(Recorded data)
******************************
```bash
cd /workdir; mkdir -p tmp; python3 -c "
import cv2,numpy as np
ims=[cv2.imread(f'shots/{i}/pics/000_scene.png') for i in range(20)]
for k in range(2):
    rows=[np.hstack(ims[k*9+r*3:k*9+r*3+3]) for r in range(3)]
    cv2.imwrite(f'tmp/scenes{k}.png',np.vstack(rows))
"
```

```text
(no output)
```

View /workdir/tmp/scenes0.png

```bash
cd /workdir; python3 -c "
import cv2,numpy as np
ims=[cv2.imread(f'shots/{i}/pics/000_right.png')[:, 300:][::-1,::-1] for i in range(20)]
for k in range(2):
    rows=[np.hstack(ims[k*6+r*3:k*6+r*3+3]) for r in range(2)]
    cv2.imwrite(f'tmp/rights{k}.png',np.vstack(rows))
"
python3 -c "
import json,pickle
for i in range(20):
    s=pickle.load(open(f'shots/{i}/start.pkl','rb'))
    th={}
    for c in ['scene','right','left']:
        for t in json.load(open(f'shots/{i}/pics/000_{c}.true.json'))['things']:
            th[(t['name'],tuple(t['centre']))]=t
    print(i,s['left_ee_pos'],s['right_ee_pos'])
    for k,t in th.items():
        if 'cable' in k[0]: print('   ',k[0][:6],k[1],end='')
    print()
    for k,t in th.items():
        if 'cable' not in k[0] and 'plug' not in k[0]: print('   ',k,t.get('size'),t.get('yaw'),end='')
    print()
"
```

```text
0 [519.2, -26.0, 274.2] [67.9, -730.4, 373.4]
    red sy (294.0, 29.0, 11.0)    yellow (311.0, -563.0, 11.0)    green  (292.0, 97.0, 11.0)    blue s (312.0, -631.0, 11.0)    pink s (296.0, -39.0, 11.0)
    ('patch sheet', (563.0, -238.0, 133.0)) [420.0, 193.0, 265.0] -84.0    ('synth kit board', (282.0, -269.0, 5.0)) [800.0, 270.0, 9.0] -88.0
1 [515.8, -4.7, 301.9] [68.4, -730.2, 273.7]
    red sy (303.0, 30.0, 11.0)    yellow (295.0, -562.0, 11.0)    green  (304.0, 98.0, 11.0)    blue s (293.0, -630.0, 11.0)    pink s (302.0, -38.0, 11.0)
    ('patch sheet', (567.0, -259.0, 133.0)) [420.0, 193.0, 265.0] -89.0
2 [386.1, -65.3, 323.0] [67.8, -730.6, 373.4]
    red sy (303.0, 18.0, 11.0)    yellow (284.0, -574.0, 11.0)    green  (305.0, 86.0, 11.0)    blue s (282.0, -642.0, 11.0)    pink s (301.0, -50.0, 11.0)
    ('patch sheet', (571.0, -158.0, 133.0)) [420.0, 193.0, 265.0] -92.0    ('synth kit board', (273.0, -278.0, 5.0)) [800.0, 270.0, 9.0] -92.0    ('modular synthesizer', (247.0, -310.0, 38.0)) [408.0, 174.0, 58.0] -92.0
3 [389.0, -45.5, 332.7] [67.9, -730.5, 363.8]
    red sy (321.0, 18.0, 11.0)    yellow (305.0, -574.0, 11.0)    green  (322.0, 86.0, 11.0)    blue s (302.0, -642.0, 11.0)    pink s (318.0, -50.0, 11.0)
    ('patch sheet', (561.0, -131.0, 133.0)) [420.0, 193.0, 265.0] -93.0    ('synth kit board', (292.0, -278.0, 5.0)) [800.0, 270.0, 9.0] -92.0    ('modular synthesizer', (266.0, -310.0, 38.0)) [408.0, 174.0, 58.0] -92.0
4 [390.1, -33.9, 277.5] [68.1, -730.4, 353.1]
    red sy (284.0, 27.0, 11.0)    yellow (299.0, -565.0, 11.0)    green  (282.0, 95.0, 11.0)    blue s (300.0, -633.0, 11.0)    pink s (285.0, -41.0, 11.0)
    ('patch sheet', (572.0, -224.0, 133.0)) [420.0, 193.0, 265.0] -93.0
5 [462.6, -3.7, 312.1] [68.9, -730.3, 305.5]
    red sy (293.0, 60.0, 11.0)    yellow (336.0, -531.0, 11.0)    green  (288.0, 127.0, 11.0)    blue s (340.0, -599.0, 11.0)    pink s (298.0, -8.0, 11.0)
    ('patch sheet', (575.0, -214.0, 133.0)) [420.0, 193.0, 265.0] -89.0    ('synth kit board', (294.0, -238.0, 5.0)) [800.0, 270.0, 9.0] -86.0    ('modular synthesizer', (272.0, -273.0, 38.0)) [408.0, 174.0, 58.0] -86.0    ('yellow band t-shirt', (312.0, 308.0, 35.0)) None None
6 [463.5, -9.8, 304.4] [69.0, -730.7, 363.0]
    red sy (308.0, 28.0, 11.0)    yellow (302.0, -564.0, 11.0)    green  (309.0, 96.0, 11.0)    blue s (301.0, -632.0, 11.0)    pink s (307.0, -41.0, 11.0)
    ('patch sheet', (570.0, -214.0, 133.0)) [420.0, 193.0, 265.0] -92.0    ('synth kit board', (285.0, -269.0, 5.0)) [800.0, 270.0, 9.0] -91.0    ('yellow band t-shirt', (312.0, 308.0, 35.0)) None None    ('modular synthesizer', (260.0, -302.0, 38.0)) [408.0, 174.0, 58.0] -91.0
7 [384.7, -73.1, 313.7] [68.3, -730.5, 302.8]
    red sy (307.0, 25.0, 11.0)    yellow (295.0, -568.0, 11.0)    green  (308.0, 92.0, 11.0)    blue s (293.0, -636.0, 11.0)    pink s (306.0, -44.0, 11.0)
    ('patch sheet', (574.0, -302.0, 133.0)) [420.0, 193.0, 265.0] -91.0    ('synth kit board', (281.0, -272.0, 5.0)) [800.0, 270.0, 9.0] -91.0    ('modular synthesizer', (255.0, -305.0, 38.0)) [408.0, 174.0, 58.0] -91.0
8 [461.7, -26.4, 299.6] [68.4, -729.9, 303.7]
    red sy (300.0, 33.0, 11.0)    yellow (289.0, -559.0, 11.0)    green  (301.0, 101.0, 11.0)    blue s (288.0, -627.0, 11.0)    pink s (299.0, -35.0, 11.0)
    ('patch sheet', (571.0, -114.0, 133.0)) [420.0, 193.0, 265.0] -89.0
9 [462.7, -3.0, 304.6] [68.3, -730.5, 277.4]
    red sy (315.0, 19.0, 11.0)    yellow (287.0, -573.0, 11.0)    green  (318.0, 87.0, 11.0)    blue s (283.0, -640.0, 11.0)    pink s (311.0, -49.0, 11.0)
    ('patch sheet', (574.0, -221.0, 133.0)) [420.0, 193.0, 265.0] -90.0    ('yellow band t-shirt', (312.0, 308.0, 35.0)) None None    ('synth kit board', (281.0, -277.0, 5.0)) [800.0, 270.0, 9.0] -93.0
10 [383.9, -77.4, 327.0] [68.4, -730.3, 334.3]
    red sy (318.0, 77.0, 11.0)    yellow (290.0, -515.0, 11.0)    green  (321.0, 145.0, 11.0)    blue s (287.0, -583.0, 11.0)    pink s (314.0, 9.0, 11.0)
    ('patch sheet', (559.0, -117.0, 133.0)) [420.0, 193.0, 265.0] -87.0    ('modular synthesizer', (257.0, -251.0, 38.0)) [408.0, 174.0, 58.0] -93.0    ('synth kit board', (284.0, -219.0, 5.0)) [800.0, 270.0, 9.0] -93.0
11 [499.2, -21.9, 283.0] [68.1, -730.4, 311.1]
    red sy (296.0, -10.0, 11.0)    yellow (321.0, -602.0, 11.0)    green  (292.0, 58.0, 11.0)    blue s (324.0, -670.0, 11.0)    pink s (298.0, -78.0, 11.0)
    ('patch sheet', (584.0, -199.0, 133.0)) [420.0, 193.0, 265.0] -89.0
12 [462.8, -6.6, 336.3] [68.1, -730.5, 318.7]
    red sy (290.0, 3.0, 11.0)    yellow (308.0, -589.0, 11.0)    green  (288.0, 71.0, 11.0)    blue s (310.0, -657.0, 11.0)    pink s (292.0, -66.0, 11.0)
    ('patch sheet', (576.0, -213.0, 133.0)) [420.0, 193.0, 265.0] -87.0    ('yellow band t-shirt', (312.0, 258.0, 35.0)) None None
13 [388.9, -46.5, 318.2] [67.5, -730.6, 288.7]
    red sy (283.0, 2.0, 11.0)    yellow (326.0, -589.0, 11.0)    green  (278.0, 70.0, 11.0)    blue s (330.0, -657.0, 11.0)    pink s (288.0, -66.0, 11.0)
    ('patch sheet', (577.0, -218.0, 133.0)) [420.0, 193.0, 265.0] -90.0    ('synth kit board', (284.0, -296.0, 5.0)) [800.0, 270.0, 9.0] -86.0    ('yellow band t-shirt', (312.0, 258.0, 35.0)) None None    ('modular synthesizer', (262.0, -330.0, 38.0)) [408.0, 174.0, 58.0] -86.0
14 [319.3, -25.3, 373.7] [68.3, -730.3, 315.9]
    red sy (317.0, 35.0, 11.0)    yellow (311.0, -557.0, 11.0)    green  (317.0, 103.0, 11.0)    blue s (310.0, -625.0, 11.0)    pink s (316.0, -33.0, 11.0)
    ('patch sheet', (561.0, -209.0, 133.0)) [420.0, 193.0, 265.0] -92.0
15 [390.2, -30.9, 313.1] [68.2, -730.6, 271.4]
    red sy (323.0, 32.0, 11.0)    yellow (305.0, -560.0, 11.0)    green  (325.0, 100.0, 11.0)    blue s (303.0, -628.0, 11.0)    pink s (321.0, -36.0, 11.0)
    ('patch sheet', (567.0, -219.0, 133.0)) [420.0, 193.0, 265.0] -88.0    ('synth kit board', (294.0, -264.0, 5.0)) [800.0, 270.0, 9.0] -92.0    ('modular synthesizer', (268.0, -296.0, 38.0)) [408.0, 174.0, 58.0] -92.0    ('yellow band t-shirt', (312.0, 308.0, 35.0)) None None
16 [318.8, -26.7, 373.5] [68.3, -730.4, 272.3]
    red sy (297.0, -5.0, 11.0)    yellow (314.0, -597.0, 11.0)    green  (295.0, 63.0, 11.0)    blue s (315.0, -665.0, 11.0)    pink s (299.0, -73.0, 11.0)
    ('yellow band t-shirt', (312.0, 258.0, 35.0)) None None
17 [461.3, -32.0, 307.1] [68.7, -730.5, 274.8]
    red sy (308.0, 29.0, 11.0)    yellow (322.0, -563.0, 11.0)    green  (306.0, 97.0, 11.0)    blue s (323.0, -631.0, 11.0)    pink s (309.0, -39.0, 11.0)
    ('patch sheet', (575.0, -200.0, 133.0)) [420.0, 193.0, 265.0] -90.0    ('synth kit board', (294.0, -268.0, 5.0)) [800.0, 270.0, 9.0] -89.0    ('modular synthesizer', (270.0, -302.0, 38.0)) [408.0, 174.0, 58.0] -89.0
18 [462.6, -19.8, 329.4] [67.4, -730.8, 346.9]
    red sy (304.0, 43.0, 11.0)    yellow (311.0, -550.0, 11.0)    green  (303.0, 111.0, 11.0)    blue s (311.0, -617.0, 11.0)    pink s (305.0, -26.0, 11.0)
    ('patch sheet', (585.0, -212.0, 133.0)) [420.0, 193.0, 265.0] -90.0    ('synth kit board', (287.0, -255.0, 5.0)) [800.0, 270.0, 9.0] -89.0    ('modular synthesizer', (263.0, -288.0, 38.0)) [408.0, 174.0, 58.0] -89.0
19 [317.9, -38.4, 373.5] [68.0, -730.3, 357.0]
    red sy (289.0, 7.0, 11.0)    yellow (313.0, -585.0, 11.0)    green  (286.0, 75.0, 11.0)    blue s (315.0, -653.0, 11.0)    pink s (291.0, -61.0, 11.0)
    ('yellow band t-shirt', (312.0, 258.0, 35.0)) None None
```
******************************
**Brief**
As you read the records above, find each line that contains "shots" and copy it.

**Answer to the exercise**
ims=[cv2.imread(f'shots/{i}/pics/000_scene.png') for i in range(20)]
ims=[cv2.imread(f'shots/{i}/pics/000_right.png')[:, 300:][::-1,::-1] for i in range(20)]
    s=pickle.load(open(f'shots/{i}/start.pkl','rb'))
        for t in json.load(open(f'shots/{i}/pics/000_{c}.true.json'))['things']:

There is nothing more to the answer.